Submitted by on September 9, 2010 – 5:32 pm 3 Comments

By Rebecca Toon – New Zealand

The hour of the trowel has come. Jules Dervaes is pioneering a revolution from his backyard that will change the way you feel about this humble tool and your own garden forever.

Since the mid 1980’s he and his 3 children have been on a powerful journey, a path to freedom, to live and eat off the grid. After 20 years of trial and error, they have become so successful that they now produce an almost inconceivable 3 tons of organic food a year from their fifth of an acre property. Along with other rather unusual suburban features, like a mini farmyard with goats, chickens, ducks and bees and a hand powered washing machine, what is even more remarkable about their urban homestead, is that it is a 15 minute drive from the centre of LA!

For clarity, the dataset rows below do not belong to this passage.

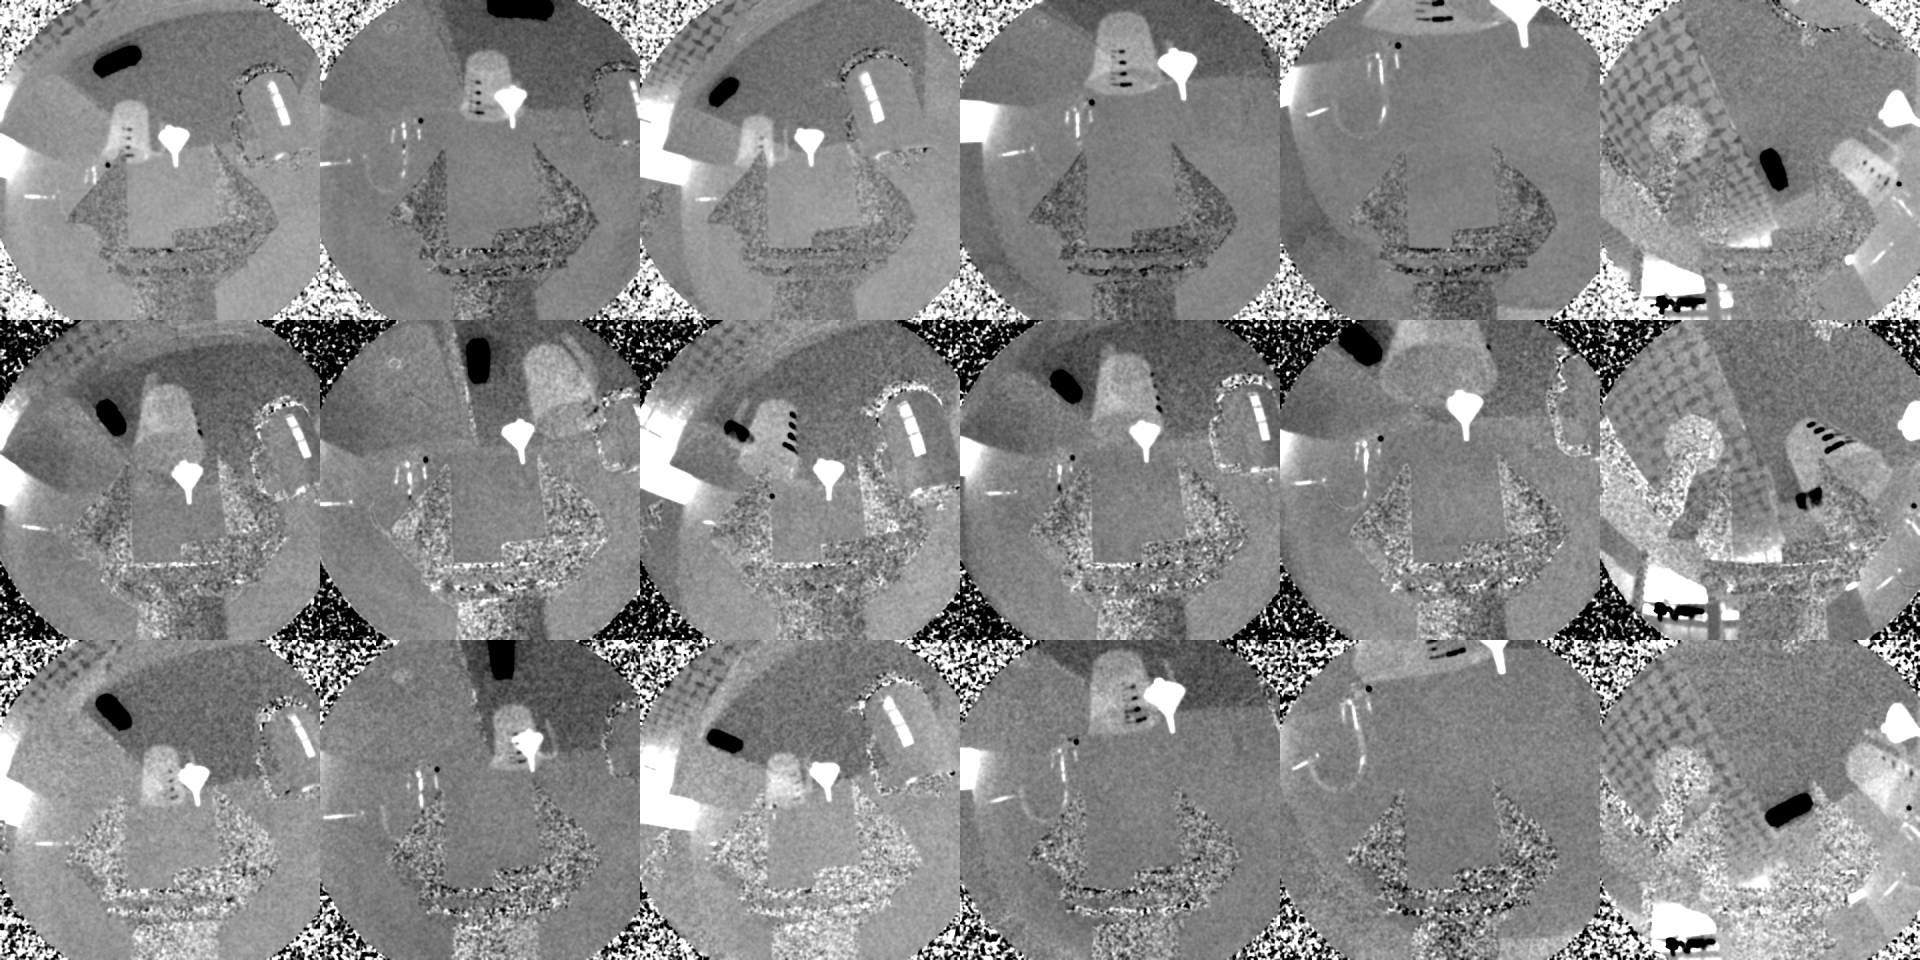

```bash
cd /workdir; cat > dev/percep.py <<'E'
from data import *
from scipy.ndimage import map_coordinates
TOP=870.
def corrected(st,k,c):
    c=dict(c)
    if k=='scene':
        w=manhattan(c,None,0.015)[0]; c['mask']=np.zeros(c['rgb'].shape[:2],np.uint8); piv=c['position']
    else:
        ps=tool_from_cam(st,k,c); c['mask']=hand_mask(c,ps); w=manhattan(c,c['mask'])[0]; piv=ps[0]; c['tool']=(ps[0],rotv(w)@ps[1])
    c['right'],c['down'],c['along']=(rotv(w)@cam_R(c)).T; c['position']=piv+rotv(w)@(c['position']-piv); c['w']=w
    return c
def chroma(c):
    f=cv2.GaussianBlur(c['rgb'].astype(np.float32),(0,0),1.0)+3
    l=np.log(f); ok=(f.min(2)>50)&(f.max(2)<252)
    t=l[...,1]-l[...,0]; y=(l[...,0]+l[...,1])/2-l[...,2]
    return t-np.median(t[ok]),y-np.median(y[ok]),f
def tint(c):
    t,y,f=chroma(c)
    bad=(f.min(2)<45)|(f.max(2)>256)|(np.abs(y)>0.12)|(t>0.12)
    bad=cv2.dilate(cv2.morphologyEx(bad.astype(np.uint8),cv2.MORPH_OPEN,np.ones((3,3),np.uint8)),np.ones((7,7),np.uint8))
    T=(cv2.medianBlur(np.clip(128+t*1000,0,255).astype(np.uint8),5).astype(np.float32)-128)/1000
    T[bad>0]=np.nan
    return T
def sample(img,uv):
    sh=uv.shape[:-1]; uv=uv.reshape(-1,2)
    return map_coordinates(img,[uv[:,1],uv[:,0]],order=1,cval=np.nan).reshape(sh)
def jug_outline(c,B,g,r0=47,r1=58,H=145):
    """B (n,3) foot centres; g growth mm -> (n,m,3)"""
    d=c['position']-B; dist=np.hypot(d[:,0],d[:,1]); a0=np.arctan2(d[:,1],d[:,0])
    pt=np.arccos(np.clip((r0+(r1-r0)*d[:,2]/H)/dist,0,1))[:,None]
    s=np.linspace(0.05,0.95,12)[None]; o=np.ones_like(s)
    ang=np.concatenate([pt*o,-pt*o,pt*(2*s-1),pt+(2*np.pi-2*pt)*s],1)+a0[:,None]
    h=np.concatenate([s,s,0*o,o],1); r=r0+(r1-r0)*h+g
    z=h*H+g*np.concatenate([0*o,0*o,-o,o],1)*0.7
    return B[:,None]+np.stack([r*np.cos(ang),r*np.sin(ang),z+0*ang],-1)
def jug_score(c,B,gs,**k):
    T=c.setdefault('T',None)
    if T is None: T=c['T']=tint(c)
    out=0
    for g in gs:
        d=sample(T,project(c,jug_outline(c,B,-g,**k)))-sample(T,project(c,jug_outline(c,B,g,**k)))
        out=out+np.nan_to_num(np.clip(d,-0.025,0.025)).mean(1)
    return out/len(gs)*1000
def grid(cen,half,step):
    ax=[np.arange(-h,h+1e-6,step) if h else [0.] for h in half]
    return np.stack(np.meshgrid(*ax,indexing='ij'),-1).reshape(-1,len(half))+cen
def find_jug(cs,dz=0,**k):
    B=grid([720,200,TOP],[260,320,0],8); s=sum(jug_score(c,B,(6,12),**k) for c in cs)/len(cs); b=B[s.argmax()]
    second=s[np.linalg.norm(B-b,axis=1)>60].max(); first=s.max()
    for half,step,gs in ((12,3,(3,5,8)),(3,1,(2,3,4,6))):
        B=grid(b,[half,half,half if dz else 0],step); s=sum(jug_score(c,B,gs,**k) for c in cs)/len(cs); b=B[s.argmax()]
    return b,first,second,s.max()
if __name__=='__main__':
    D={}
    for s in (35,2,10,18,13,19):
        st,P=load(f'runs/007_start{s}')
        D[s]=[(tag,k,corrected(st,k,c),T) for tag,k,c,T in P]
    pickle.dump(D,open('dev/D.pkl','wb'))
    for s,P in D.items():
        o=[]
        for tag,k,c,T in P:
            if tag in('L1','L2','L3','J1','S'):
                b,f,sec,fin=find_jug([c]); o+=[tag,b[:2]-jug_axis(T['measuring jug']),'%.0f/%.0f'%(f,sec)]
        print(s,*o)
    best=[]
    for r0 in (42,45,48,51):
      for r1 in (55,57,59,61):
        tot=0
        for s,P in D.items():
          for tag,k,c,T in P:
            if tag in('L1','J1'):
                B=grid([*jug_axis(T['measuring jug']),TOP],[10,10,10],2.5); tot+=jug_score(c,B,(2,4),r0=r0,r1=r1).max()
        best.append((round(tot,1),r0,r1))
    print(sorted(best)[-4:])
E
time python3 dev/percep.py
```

If you were to visit the Dervaeses you would find yourself in an oasis of green, with every available centimetre teeming with over 350 varieties of juicy fruit and vegetables. Heirloom tomatoes, avocados, edible flowers, and giant black berries are peering out of hanging pots, growing up the fences and taking over the driveway. Once you got over the shock of seeing so much goodness squeezed into such a small space, you might wonder what initiated this phenomenal growth, and how on earth it is possible.

Well Jules Dervaes has always been a keen gardener and experimented with ideas of urban self sufficiency. Then in 2001 he learnt that GE food had entered the food chain and his outrage motivated him to get serious about growing all his family’s food, which happily snowballed into a complete lifestyle change.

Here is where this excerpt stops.